COMMENTAIRE

L’air du Temps
Sens dessus dessous

Le ciel perd-il la tête? Y a-t-il un pilote dans la cabine météorologique? C’est mars en août et l’hiver en été. Les prévisions sont aussi maussades que le temps. Si ces pluies diluviennes ne touchaient que nos petits espaces, on attendrait que les nuages passent. Et on classerait ces jours dans l’inventaire des «étés pourris». Mais, plus grave, cette morosité pluvieuse s’inscrit dans un grand chaos climatique qui laisse les scientifiques sans voix…
Quelques minutes du journal télévisé suffisent pour prendre la mesure de la déréglementation en cours. Evidence: le climat ne tourne plus rond. Ou plutôt il s’amuse à faire dans le contraste extrême. L’Europe a les pieds dans l’eau tandis que la planète crève de chaud. La Toscane a sorti ses bottes alors que le sud de l’Italie est en voie de désertification. L’Inde souffre de la pire sécheresse depuis une décennie et le Bangladesh voisin a de l’eau jusqu’au cou. Situation alarmante aussi en Australie, où la sécheresse est qualifiée d’«historique», comme celle des Etats-Unis, de l’autre côté de l’océan. Dans ces deux pays, la prochaine récolte de blé sera d’un quart inférieure à la précédente. En Afrique australe, et particulièrement en Ethiopie, on agite une nouvelle fois le spectre de la famine.
Face à ce désordre climatique qui affole les hommes et les bêtes, les regards se dirigent vers les scientifiques. Ces folies météorologiques sont-elles les signes d’un changement climatique? Dans la tempête, les observateurs restent prudents. Faute de statistiques suffisamment inscrites dans la durée, ils refusent de se mouiller. Tentative d’explication avancée: les récentes catastrophes seraient la conséquence de la reprise du phénomène El Niño, qui vient régulièrement perturber le climat de la planète.

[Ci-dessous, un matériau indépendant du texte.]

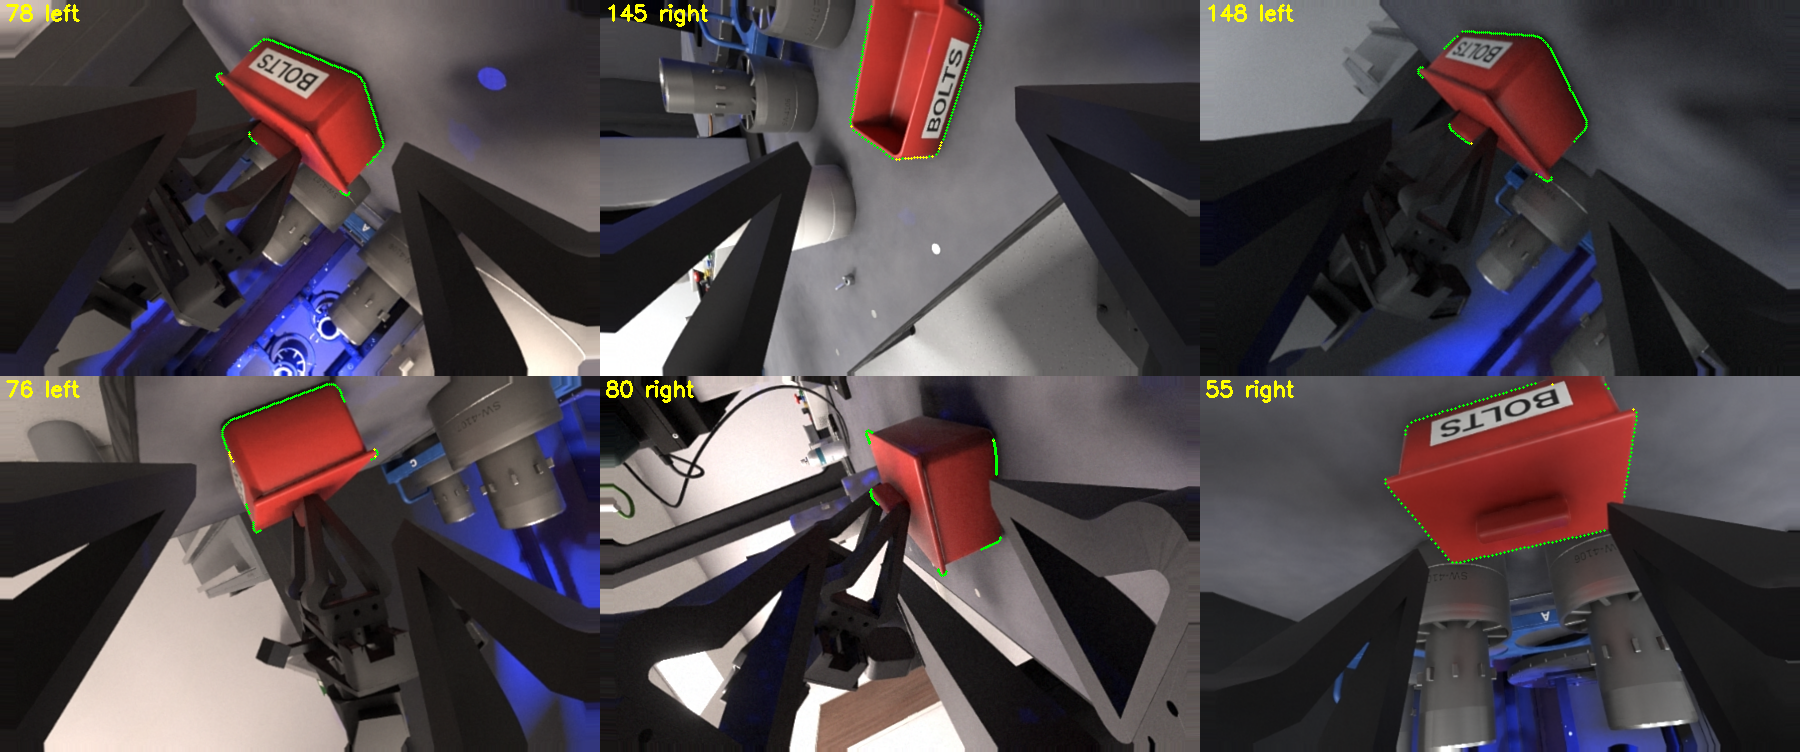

Pour avoir répertorié les inondations, les sécheresses et les tornades depuis quelques trop récentes décennies, les scientifiques refusent de livrer des diagnostics sur le réchauffement de la planète. Seule certitude: la température prend régulièrement l’ascenseur. A la fin juillet, l’Office météorologique britannique a annoncé que le premier semestre de 2002 avait été le plus chaud enregistré dans l’hémisphère Nord depuis 143 ans. Et le deuxième plus chaud jamais pour toute la planète.
Faudra-t-il attendre deux siècles pour, devant des statistiques enfin crédibles, prendre quelques mesures? Comme l’homme fait partie du problème, il doit immanquablement faire partie de la solution. Et il ne pourra pas se contenter de regretter indéfiniment, paisiblement assis devant son téléviseur, les catastrophes naturelles qui mettent la Terre sens dessus dessous.